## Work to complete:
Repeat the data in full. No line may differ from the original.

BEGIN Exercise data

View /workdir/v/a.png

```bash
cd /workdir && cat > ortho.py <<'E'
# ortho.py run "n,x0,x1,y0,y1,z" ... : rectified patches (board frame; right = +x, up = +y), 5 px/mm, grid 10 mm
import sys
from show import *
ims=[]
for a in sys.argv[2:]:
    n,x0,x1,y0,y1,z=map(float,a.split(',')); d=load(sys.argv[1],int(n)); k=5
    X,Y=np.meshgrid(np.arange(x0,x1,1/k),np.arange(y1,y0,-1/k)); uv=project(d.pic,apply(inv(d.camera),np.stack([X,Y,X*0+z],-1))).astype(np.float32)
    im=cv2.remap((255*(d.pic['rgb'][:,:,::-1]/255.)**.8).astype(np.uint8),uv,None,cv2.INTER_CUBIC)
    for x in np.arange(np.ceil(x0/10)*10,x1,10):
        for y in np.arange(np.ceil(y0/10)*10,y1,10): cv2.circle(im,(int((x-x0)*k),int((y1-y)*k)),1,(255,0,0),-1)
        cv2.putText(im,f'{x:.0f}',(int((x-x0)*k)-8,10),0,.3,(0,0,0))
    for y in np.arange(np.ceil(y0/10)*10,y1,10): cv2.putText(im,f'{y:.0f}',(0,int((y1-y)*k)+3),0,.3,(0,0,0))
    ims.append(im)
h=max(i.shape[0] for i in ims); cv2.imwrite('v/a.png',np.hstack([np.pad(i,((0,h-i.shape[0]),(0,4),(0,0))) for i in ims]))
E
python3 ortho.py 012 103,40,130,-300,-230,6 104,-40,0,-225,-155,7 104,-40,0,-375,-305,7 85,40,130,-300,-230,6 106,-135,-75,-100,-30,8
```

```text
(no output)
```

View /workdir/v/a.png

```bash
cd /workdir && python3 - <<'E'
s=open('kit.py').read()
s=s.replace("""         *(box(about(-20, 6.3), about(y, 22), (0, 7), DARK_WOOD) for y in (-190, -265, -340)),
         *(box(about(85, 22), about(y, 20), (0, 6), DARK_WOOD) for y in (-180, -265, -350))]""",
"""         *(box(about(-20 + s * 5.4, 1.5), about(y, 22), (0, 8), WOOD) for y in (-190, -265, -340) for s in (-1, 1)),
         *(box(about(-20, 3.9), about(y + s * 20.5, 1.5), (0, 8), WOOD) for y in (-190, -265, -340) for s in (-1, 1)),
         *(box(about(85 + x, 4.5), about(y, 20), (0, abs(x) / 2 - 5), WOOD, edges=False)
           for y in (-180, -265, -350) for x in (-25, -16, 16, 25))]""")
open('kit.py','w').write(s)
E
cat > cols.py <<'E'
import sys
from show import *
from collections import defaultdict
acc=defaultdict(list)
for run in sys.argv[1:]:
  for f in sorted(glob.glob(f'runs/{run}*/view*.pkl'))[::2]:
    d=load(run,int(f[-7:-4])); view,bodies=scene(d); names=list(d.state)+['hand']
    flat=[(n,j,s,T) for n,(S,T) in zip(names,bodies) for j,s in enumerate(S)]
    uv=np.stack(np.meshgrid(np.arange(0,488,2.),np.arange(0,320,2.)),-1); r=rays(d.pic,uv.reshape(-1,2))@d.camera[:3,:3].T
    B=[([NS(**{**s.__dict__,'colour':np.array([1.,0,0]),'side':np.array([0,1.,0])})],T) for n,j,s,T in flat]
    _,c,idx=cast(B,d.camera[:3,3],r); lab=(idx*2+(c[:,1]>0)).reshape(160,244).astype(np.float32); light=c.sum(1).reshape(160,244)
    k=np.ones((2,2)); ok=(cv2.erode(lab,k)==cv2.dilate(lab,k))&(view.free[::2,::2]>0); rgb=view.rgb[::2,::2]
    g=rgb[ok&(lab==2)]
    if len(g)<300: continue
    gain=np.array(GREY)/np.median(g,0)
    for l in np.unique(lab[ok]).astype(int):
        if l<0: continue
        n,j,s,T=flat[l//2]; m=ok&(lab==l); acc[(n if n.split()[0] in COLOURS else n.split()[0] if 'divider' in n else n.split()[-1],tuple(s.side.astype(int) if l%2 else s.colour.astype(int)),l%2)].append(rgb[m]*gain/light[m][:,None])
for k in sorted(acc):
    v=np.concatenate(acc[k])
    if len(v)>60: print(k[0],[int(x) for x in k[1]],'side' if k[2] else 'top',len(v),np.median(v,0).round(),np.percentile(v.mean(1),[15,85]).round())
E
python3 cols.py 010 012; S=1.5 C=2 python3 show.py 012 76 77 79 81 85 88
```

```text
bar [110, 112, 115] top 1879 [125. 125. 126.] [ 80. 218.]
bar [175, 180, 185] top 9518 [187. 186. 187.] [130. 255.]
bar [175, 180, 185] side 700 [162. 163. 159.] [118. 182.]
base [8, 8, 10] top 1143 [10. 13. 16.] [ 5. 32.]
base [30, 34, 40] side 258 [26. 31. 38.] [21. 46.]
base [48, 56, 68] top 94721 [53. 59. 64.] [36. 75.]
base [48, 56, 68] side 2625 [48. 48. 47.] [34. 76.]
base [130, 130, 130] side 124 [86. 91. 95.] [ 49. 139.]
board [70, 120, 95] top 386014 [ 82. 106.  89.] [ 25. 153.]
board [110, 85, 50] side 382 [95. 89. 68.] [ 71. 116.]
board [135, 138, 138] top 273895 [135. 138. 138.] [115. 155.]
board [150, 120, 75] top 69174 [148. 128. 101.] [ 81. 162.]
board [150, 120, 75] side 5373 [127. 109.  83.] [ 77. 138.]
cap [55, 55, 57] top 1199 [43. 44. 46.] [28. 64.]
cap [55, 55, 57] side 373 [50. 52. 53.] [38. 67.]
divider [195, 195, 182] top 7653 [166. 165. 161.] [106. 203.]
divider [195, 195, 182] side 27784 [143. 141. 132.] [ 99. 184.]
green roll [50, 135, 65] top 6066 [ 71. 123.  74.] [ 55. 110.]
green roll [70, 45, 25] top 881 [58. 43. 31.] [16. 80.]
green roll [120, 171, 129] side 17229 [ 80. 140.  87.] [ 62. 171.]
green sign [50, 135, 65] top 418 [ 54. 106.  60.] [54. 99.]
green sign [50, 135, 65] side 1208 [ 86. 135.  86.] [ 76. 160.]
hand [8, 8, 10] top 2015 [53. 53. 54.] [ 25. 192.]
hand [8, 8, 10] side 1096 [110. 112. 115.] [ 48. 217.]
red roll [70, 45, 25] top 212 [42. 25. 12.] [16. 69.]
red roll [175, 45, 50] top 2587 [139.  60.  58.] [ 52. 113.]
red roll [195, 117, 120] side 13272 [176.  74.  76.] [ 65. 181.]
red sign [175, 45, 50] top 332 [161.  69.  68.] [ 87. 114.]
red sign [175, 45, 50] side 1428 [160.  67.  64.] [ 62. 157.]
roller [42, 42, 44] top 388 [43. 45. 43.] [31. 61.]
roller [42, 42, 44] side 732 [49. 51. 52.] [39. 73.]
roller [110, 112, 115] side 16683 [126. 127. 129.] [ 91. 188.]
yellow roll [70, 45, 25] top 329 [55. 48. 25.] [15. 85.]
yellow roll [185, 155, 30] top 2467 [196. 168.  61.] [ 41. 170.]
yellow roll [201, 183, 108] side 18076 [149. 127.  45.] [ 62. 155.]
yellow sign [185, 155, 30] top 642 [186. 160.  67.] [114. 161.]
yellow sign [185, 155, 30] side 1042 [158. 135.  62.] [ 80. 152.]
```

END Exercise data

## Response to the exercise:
View /workdir/v/a.png

```bash
cd /workdir && cat > ortho.py <<'E'
# ortho.py run "n,x0,x1,y0,y1,z" ... : rectified patches (board frame; right = +x, up = +y), 5 px/mm, grid 10 mm
import sys
from show import *
ims=[]
for a in sys.argv[2:]:
    n,x0,x1,y0,y1,z=map(float,a.split(',')); d=load(sys.argv[1],int(n)); k=5
    X,Y=np.meshgrid(np.arange(x0,x1,1/k),np.arange(y1,y0,-1/k)); uv=project(d.pic,apply(inv(d.camera),np.stack([X,Y,X*0+z],-1))).astype(np.float32)
    im=cv2.remap((255*(d.pic['rgb'][:,:,::-1]/255.)**.8).astype(np.uint8),uv,None,cv2.INTER_CUBIC)
    for x in np.arange(np.ceil(x0/10)*10,x1,10):
        for y in np.arange(np.ceil(y0/10)*10,y1,10): cv2.circle(im,(int((x-x0)*k),int((y1-y)*k)),1,(255,0,0),-1)
        cv2.putText(im,f'{x:.0f}',(int((x-x0)*k)-8,10),0,.3,(0,0,0))
    for y in np.arange(np.ceil(y0/10)*10,y1,10): cv2.putText(im,f'{y:.0f}',(0,int((y1-y)*k)+3),0,.3,(0,0,0))
    ims.append(im)
h=max(i.shape[0] for i in ims); cv2.imwrite('v/a.png',np.hstack([np.pad(i,((0,h-i.shape[0]),(0,4),(0,0))) for i in ims]))
E
python3 ortho.py 012 103,40,130,-300,-230,6 104,-40,0,-225,-155,7 104,-40,0,-375,-305,7 85,40,130,-300,-230,6 106,-135,-75,-100,-30,8
```

```text
(no output)
```

View /workdir/v/a.png

```bash
cd /workdir && python3 - <<'E'
s=open('kit.py').read()
s=s.replace("""         *(box(about(-20, 6.3), about(y, 22), (0, 7), DARK_WOOD) for y in (-190, -265, -340)),
         *(box(about(85, 22), about(y, 20), (0, 6), DARK_WOOD) for y in (-180, -265, -350))]""",
"""         *(box(about(-20 + s * 5.4, 1.5), about(y, 22), (0, 8), WOOD) for y in (-190, -265, -340) for s in (-1, 1)),
         *(box(about(-20, 3.9), about(y + s * 20.5, 1.5), (0, 8), WOOD) for y in (-190, -265, -340) for s in (-1, 1)),
         *(box(about(85 + x, 4.5), about(y, 20), (0, abs(x) / 2 - 5), WOOD, edges=False)
           for y in (-180, -265, -350) for x in (-25, -16, 16, 25))]""")
open('kit.py','w').write(s)
E
cat > cols.py <<'E'
import sys
from show import *
from collections import defaultdict
acc=defaultdict(list)
for run in sys.argv[1:]:
  for f in sorted(glob.glob(f'runs/{run}*/view*.pkl'))[::2]:
    d=load(run,int(f[-7:-4])); view,bodies=scene(d); names=list(d.state)+['hand']
    flat=[(n,j,s,T) for n,(S,T) in zip(names,bodies) for j,s in enumerate(S)]
    uv=np.stack(np.meshgrid(np.arange(0,488,2.),np.arange(0,320,2.)),-1); r=rays(d.pic,uv.reshape(-1,2))@d.camera[:3,:3].T
    B=[([NS(**{**s.__dict__,'colour':np.array([1.,0,0]),'side':np.array([0,1.,0])})],T) for n,j,s,T in flat]
    _,c,idx=cast(B,d.camera[:3,3],r); lab=(idx*2+(c[:,1]>0)).reshape(160,244).astype(np.float32); light=c.sum(1).reshape(160,244)
    k=np.ones((2,2)); ok=(cv2.erode(lab,k)==cv2.dilate(lab,k))&(view.free[::2,::2]>0); rgb=view.rgb[::2,::2]
    g=rgb[ok&(lab==2)]
    if len(g)<300: continue
    gain=np.array(GREY)/np.median(g,0)
    for l in np.unique(lab[ok]).astype(int):
        if l<0: continue
        n,j,s,T=flat[l//2]; m=ok&(lab==l); acc[(n if n.split()[0] in COLOURS else n.split()[0] if 'divider' in n else n.split()[-1],tuple(s.side.astype(int) if l%2 else s.colour.astype(int)),l%2)].append(rgb[m]*gain/light[m][:,None])
for k in sorted(acc):
    v=np.concatenate(acc[k])
    if len(v)>60: print(k[0],[int(x) for x in k[1]],'side' if k[2] else 'top',len(v),np.median(v,0).round(),np.percentile(v.mean(1),[15,85]).round())
E
python3 cols.py 010 012; S=1.5 C=2 python3 show.py 012 76 77 79 81 85 88
```

```text
bar [110, 112, 115] top 1879 [125. 125. 126.] [ 80. 218.]
bar [175, 180, 185] top 9518 [187. 186. 187.] [130. 255.]
bar [175, 180, 185] side 700 [162. 163. 159.] [118. 182.]
base [8, 8, 10] top 1143 [10. 13. 16.] [ 5. 32.]
base [30, 34, 40] side 258 [26. 31. 38.] [21. 46.]
base [48, 56, 68] top 94721 [53. 59. 64.] [36. 75.]
base [48, 56, 68] side 2625 [48. 48. 47.] [34. 76.]
base [130, 130, 130] side 124 [86. 91. 95.] [ 49. 139.]
board [70, 120, 95] top 386014 [ 82. 106.  89.] [ 25. 153.]
board [110, 85, 50] side 382 [95. 89. 68.] [ 71. 116.]
board [135, 138, 138] top 273895 [135. 138. 138.] [115. 155.]
board [150, 120, 75] top 69174 [148. 128. 101.] [ 81. 162.]
board [150, 120, 75] side 5373 [127. 109.  83.] [ 77. 138.]
cap [55, 55, 57] top 1199 [43. 44. 46.] [28. 64.]
cap [55, 55, 57] side 373 [50. 52. 53.] [38. 67.]
divider [195, 195, 182] top 7653 [166. 165. 161.] [106. 203.]
divider [195, 195, 182] side 27784 [143. 141. 132.] [ 99. 184.]
green roll [50, 135, 65] top 6066 [ 71. 123.  74.] [ 55. 110.]
green roll [70, 45, 25] top 881 [58. 43. 31.] [16. 80.]
green roll [120, 171, 129] side 17229 [ 80. 140.  87.] [ 62. 171.]
green sign [50, 135, 65] top 418 [ 54. 106.  60.] [54. 99.]
green sign [50, 135, 65] side 1208 [ 86. 135.  86.] [ 76. 160.]
hand [8, 8, 10] top 2015 [53. 53. 54.] [ 25. 192.]
hand [8, 8, 10] side 1096 [110. 112. 115.] [ 48. 217.]
red roll [70, 45, 25] top 212 [42. 25. 12.] [16. 69.]
red roll [175, 45, 50] top 2587 [139.  60.  58.] [ 52. 113.]
red roll [195, 117, 120] side 13272 [176.  74.  76.] [ 65. 181.]
red sign [175, 45, 50] top 332 [161.  69.  68.] [ 87. 114.]
red sign [175, 45, 50] side 1428 [160.  67.  64.] [ 62. 157.]
roller [42, 42, 44] top 388 [43. 45. 43.] [31. 61.]
roller [42, 42, 44] side 732 [49. 51. 52.] [39. 73.]
roller [110, 112, 115] side 16683 [126. 127. 129.] [ 91. 188.]
yellow roll [70, 45, 25] top 329 [55. 48. 25.] [15. 85.]
yellow roll [185, 155, 30] top 2467 [196. 168.  61.] [ 41. 170.]
yellow roll [201, 183, 108] side 18076 [149. 127.  45.] [ 62. 155.]
yellow sign [185, 155, 30] top 642 [186. 160.  67.] [114. 161.]
yellow sign [185, 155, 30] side 1042 [158. 135.  62.] [ 80. 152.]
```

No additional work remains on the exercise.